CONTINENTAL INSUR CO V MIDWEST MANAGEMENT INC
Annotate this Case
Download PDF
STATE OF MICHIGAN
COURT OF APPEALS
ZURICH INSURANCE COMPANY,
UNPUBLISHED
December 30, 1996
Plaintiff-Appellant,
v
No. 185055
LC No. 93-453979
MIDWEST MANAGEMENT, INC.,
Defendant/Cross-Plaintiff/Appellee,
and
THORPE CORPORATION,
Defendant/Cross-Defendant/Appellee.
CONTINENTAL INSURANCE COMPANY,
Plaintiff-Appellant,
v
No. 185056
LC No. 93-456708
MIDWEST MANAGEMENT, INC., and
THORPE CORPORATION,
Defendant-Appellees.
Before: Doctoroff, C.J., and Corrigan and R.J. Danhof,* JJ.
PER CURIAM.
* Former Court of Appeals judge, sitting on the Court of Appeals by assignment.
-1
In these consolidated appeals, plaintiffs Zurich Insurance Company and Continental Insurance
Company appeal by right the order granting summary disposition to defendants on plaintiffs’ claims of
breach of contract, negligence, and breach of implied warranty. We affirm.

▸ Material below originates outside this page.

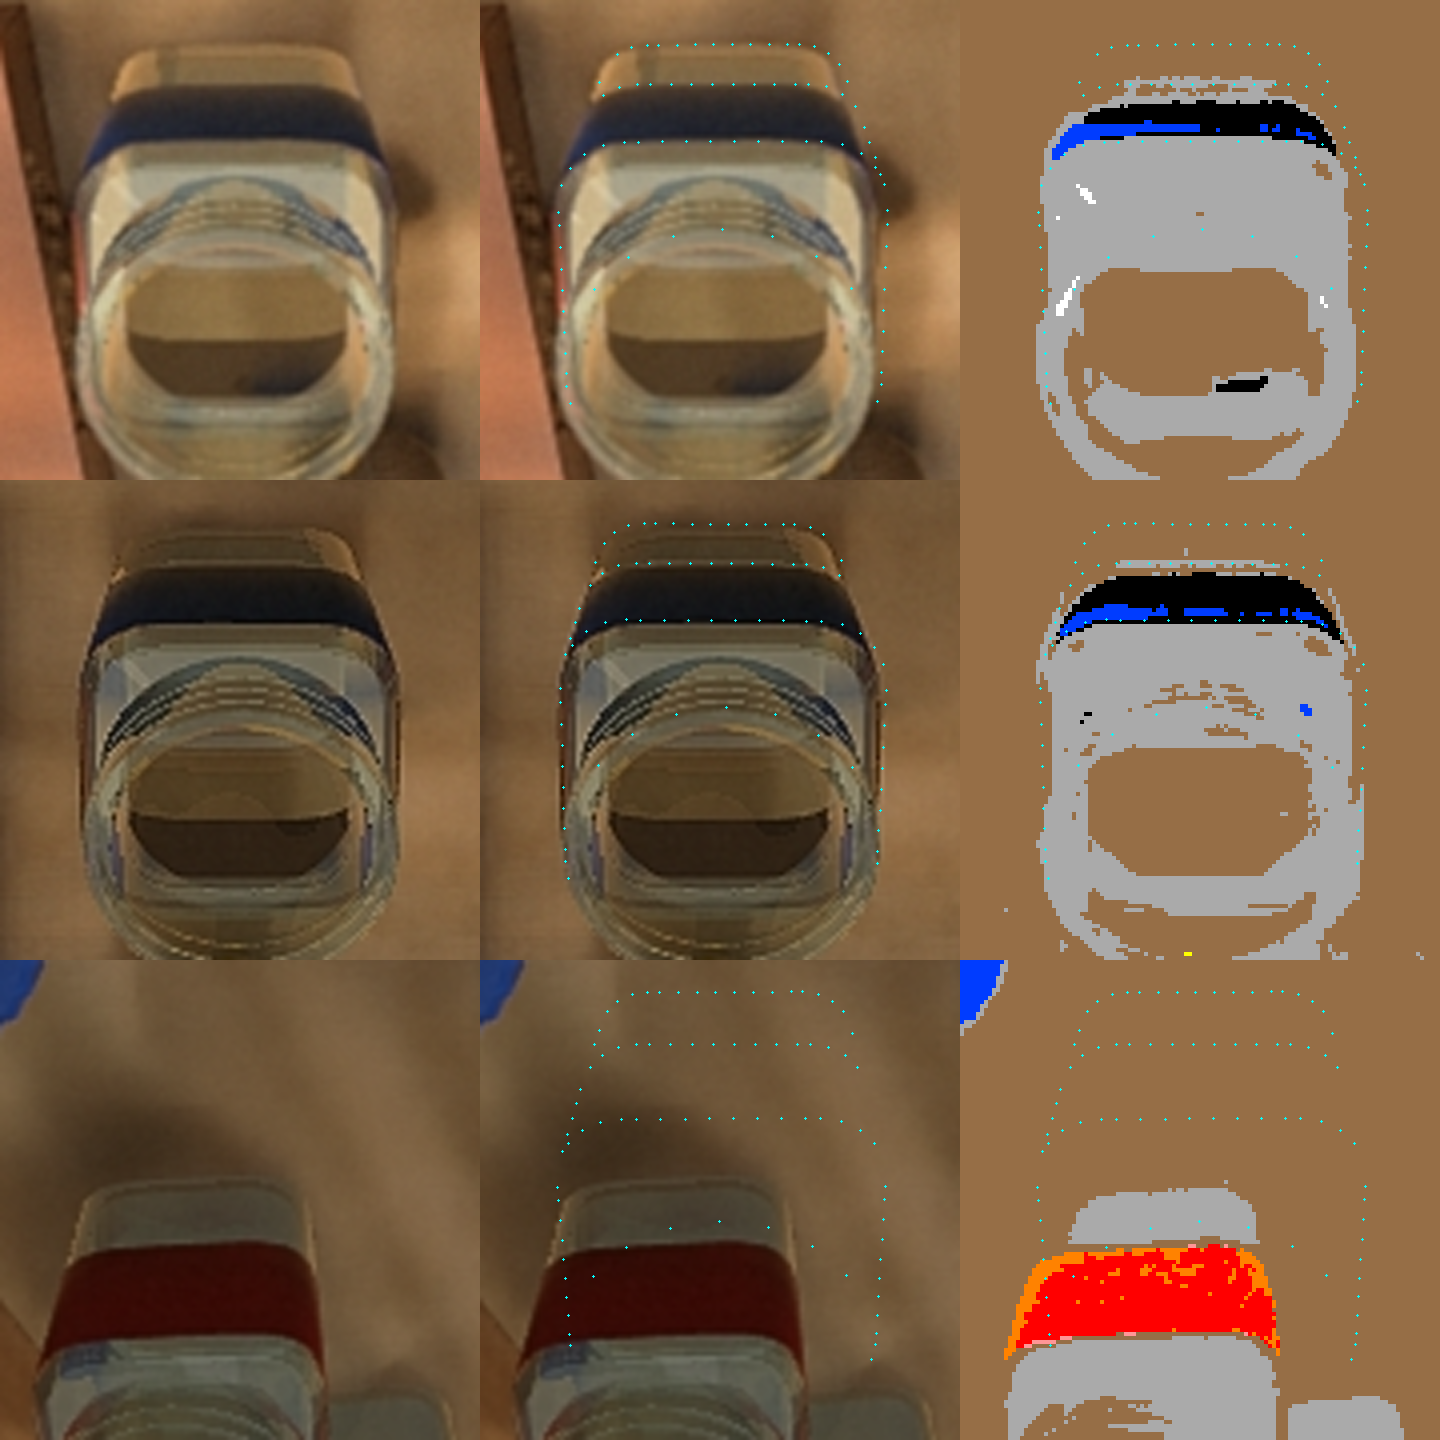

In July 1991, Horizon Development and Management, Ltd, contracted with defendant
contractor, Midwest Management, for the exterior renovation of its building. Midwest hired defendant
Thorpe Corporation, a subcontractor, to aid in the renovation. In turn, Thorpe subcontracted with Gary
Butler to excavate concrete. In August 1991, Butler severed a 4,800 volt electrical cable while using a
backhoe to remove old concrete. Butler claimed that he was unaware that electrical cables were under
the concrete. Neither Butler, Thorpe nor Midwest had called Miss-Dig to mark the utility lines before
the accident. The resulting damage cost approximately $226,000. Plaintiffs insured Horizon for the
losses and paid the claims. After paying the claims, plaintiffs filed suit separately against Midwest and
Thorpe as subrogees of their insured, Horizon. The lower court cases were consolidated thereafter.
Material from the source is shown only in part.